The independent and semi-autonomous stations where hillbilly originated were characterized by their vanguard role in promoting direct advertising and, by extension, for supporting the growth of commercial broadcasting. "Farmer" stations such as Shenandoah, Iowa's KFNF engaged in direct advertising even in the mid-1920s, when most stations still hesitated to annoy radio listeners with commercial appeals. KFNF's owner, Henry Field, insisted that his audience "want to hear prices named," preferring "frank speaking and direct methods better than any polite evasions." One listener supported this assertion and linked it to both independent broadcasters and hillbilly music when she wrote to Radio Digest that "We want direct advertising.... We don't want to hear the chain stations. If anybody wants to hear WEAF, they can tune in direct. We don't want WEAF all over the dial.... We want old-time music. We understand it and like it."
Not only was hillbilly linked more closely with advertising than other genres; it was linked with the cheapest kind of advertising. In addition to luring sponsors whose constituency was primarily rural, such as Sears, hillbilly attracted sponsors from high-risk, low-profit industries such as food staples producers and medicinal companies. For sponsors like Crazy Water Crystals, Texas Crystals, JFG Coffee, and others who paid their hillbilly musicians directly, the cost of production for a hillbilly show was a mere pittance compared to what a successful pop show might cost. And since many advertisers used hillbilly as part of a coordinated regional campaign strategy, hillbilly sponsors could attain broad regional or national coverage at local and independent rates. The advertising time slots that hillbilly was likely to fill were also less expensive than the time usually devoted to pop. While the most popular barn dance shows were broadcast on Saturday night, the majority of hillbilly was programmed in the early morning and at the noon hour; inexpensive time designed to fit the farmer's schedule.

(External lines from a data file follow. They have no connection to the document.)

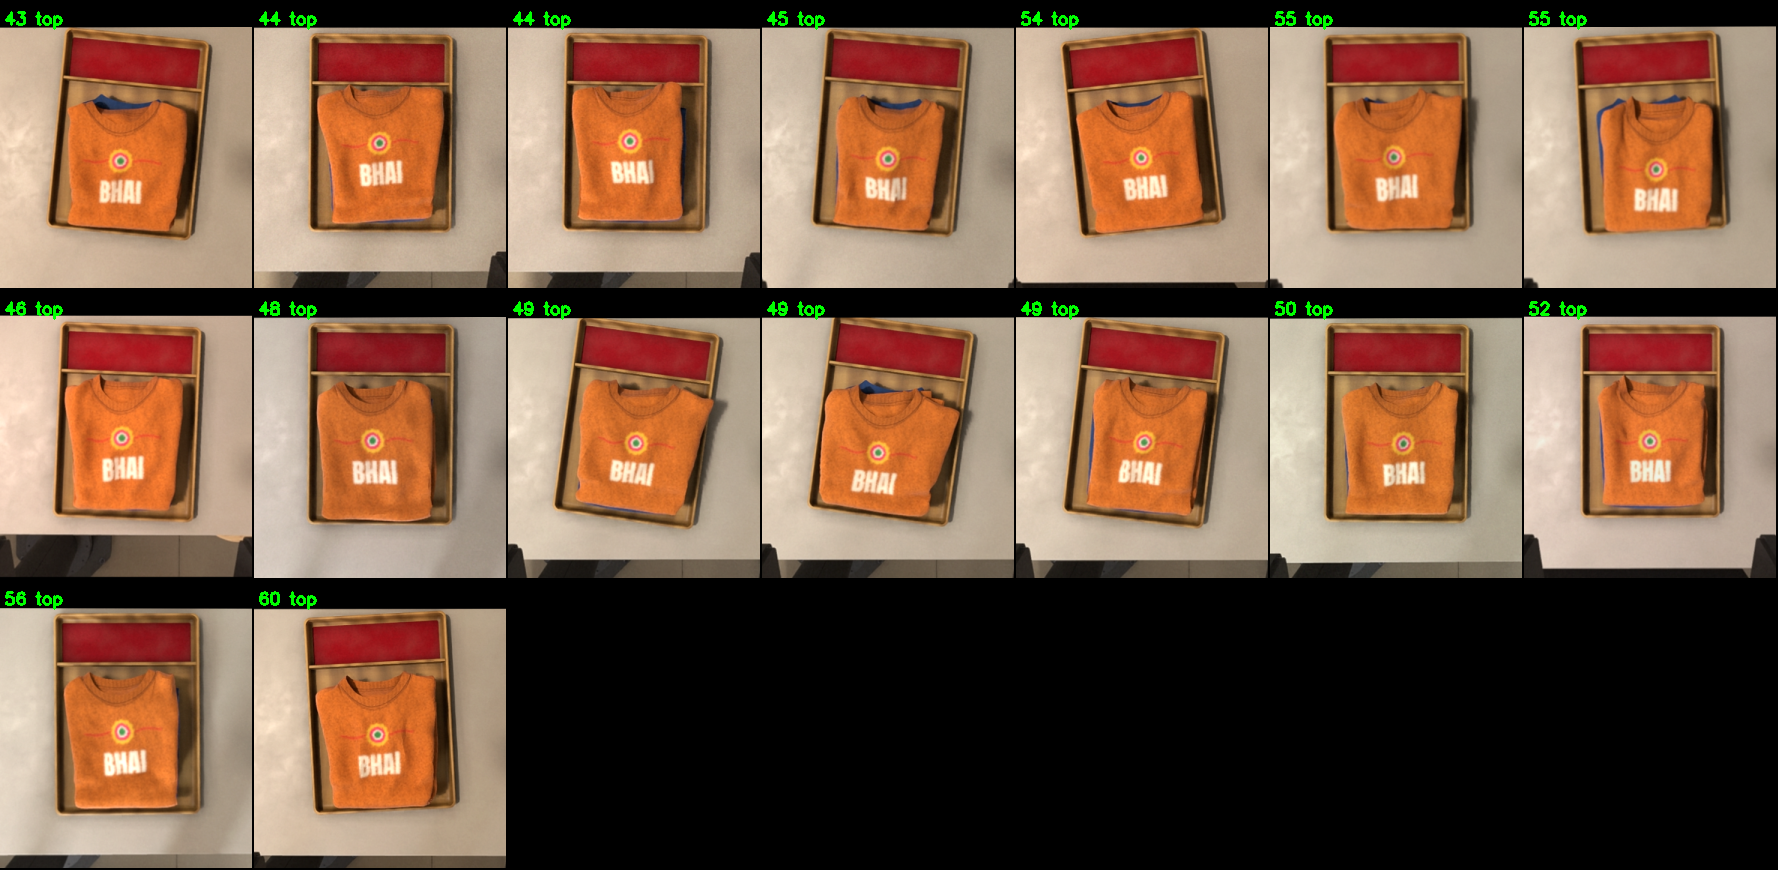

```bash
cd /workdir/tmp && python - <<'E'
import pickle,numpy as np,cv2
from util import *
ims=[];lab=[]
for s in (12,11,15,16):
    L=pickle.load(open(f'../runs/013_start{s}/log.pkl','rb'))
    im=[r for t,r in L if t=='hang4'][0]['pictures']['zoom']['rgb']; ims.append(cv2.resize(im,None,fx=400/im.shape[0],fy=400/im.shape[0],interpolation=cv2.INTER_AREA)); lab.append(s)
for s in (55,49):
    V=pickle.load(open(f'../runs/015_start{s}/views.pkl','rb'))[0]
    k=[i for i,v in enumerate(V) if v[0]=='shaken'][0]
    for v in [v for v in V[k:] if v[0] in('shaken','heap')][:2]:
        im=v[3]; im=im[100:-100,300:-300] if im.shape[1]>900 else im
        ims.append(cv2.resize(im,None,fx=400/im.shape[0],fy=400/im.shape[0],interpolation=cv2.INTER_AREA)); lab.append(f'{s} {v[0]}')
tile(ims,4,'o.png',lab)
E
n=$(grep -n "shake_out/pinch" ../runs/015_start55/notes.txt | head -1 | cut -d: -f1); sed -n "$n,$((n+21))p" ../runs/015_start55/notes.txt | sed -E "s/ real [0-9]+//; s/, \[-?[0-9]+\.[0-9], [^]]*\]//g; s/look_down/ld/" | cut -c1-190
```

The independent status of the majority of stations programming hillbilly and the decentralized nature of the profession opened the way to a continued, if tenuous, regional diversity within radio's mass reach, and to grassroots-level audience influence. At the same time, though, hillbilly was identified as a product of the most heavily commercialized branch of radio broadcasting, and it was widely interpreted as a successful genre whose genesis lay outside the established popular music industry. As a result, it became for many a troublesome emblem of commercialism's effects on American culture.